LA FABRIQUE AT CANNES – John Trengove, “The Wound”

(part of a multi-article series about the 2014 Fabrique des Cinémas program at the Cannes Festival)

THE PITCH: In “The Wound” sexual taboos within traditional culture are shattered when three people are forced to hide their true feelings.

Sexuality and man’s tendency to pervert it, either through religion or politics, is one of your topics of concern. Can you describe the curiosity factor?
This information is not quite accurate. My film, “The Wound,” is a coming-of-age drama set in the context of the male circumcision rituals practiced by the Xhosa people of South Africa. It deals with same sex desire between men, and I am particularly interested in the collision between Western middle-class ideas about male sexuality and hyper-masculine “traditional” culture.

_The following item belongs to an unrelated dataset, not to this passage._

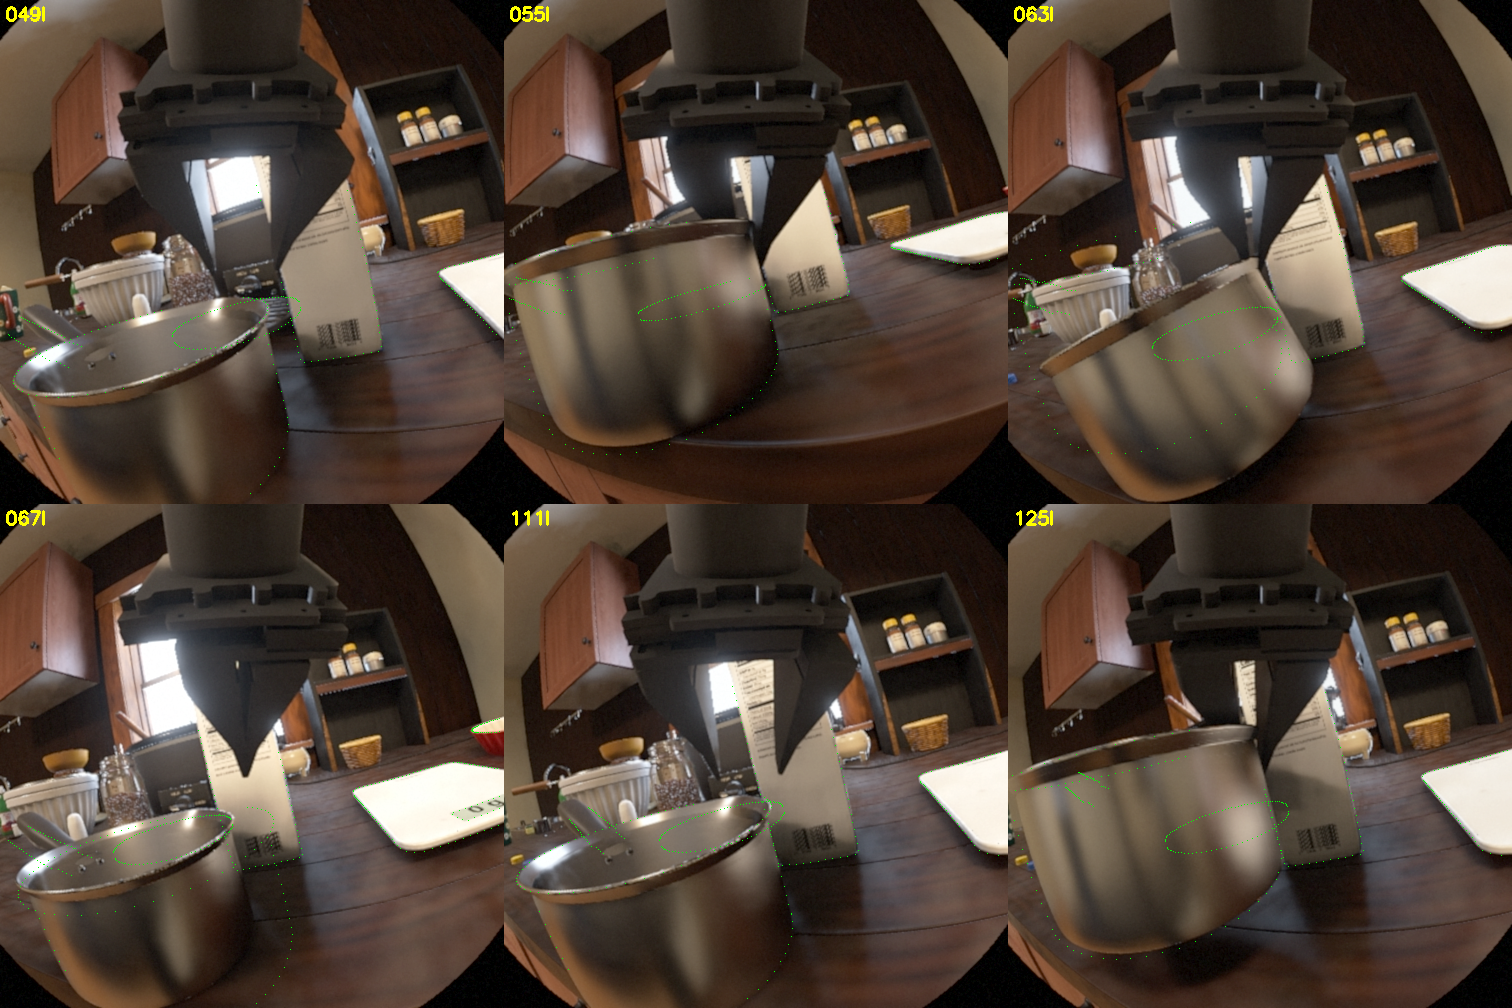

Which authors, filmmakers and singers would you consider as having had an influence on you?
Off the top of my head, Carlos Reygadas, Ulrich Seidl, Michael Haneke, Gus van Sant, Rolf de Heer, Michel Franco, Patti Smith, David Bowie, Nick Cave, Dolly Parton, J.D. Sallinger, Margaret Atwood, Reza de Wet, Harold Pinter, R.R Ryger, J.M. Coetzee. A very random list.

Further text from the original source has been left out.